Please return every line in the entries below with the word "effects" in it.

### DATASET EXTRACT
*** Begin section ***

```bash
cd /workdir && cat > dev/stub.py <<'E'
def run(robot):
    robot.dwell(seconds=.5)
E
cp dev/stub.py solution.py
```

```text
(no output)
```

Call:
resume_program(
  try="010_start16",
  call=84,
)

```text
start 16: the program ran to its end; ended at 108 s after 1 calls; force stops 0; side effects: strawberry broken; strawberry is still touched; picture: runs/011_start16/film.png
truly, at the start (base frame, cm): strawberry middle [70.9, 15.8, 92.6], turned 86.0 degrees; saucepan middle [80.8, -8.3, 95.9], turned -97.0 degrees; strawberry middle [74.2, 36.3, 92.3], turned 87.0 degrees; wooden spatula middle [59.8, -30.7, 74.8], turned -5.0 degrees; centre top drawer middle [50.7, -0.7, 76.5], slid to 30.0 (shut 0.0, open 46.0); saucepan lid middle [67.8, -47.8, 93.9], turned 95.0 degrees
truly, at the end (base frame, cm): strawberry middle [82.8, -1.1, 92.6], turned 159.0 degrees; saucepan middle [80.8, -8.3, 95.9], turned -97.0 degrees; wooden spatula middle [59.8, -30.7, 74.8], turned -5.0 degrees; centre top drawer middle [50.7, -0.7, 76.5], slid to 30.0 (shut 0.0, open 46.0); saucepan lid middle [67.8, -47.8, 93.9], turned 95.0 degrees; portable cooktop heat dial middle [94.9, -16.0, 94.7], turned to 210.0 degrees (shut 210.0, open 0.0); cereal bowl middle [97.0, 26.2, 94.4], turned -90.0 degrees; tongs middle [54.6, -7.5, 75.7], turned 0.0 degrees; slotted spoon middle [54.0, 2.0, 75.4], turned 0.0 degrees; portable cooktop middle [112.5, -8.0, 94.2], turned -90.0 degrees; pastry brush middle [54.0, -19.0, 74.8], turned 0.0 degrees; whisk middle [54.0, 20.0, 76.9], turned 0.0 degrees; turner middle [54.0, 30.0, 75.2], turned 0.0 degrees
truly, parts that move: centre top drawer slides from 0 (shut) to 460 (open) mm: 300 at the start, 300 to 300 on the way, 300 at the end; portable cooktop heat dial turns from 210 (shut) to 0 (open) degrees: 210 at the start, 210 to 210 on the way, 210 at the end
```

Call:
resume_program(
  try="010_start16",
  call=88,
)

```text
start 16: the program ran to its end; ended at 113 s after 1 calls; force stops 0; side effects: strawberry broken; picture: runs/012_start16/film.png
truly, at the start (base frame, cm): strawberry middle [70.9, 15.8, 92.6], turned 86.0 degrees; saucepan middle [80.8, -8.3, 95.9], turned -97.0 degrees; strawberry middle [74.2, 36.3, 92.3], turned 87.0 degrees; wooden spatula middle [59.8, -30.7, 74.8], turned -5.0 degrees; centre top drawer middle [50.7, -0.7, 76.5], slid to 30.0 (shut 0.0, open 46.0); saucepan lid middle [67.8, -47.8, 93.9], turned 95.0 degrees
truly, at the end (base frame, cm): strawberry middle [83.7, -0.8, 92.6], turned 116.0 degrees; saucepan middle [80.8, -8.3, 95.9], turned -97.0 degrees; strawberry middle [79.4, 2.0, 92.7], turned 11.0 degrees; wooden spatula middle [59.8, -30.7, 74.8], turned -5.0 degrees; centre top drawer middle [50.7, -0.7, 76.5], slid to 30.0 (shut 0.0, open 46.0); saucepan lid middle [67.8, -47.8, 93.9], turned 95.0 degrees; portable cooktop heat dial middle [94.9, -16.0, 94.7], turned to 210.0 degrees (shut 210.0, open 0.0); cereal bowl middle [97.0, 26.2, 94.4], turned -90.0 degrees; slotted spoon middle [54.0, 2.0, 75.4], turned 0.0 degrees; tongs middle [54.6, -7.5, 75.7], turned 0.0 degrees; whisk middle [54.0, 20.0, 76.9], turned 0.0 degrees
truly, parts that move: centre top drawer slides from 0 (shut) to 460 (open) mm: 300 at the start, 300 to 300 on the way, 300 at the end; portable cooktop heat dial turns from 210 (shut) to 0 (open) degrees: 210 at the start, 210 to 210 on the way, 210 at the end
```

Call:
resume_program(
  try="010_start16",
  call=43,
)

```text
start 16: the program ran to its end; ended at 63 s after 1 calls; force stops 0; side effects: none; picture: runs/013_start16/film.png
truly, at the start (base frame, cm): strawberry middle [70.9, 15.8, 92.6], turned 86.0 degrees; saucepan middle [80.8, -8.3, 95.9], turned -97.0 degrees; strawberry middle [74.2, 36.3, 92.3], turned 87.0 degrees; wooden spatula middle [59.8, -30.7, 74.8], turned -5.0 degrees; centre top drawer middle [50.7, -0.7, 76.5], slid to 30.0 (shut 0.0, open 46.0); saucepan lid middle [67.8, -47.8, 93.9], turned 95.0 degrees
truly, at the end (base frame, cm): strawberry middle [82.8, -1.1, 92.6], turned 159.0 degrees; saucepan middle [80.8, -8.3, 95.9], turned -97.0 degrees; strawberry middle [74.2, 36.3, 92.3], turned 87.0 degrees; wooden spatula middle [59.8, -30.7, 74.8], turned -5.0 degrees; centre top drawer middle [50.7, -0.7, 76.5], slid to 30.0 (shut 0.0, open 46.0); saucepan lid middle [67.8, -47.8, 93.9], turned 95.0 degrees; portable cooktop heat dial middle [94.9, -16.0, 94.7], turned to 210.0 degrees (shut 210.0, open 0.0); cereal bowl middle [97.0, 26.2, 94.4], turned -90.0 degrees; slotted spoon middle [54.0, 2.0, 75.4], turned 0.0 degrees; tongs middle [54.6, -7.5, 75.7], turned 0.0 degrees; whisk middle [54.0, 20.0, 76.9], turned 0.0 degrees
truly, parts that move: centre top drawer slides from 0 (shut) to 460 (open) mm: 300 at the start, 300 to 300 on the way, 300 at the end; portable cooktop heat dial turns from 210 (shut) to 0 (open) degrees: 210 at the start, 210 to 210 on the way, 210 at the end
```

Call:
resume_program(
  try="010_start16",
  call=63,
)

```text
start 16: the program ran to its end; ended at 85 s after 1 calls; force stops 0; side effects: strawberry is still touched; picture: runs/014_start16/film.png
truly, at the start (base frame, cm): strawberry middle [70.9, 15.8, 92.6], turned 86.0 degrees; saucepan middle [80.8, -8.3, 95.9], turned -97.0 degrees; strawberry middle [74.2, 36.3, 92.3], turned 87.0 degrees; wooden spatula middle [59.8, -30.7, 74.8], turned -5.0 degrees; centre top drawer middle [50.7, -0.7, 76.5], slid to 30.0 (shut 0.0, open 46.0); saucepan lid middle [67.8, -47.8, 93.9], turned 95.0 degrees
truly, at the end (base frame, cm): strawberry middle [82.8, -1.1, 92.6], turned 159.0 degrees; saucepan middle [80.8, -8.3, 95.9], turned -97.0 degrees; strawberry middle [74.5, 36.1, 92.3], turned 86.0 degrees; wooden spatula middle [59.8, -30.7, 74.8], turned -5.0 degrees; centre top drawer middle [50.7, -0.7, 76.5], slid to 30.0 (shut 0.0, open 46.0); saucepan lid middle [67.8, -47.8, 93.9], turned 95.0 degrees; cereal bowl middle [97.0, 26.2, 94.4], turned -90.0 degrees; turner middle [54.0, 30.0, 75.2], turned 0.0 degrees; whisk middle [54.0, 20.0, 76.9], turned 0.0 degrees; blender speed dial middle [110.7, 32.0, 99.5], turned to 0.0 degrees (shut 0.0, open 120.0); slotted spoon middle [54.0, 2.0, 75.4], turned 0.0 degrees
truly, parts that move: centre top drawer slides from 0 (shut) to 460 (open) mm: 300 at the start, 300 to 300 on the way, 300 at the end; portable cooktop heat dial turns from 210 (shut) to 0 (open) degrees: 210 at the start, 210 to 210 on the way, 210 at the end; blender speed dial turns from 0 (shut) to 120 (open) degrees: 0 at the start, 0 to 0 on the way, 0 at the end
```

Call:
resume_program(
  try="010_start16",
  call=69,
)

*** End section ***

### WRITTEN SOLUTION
start 16: the program ran to its end; ended at 108 s after 1 calls; force stops 0; side effects: strawberry broken; strawberry is still touched; picture: runs/011_start16/film.png
start 16: the program ran to its end; ended at 113 s after 1 calls; force stops 0; side effects: strawberry broken; picture: runs/012_start16/film.png
start 16: the program ran to its end; ended at 63 s after 1 calls; force stops 0; side effects: none; picture: runs/013_start16/film.png
start 16: the program ran to its end; ended at 85 s after 1 calls; force stops 0; side effects: strawberry is still touched; picture: runs/014_start16/film.png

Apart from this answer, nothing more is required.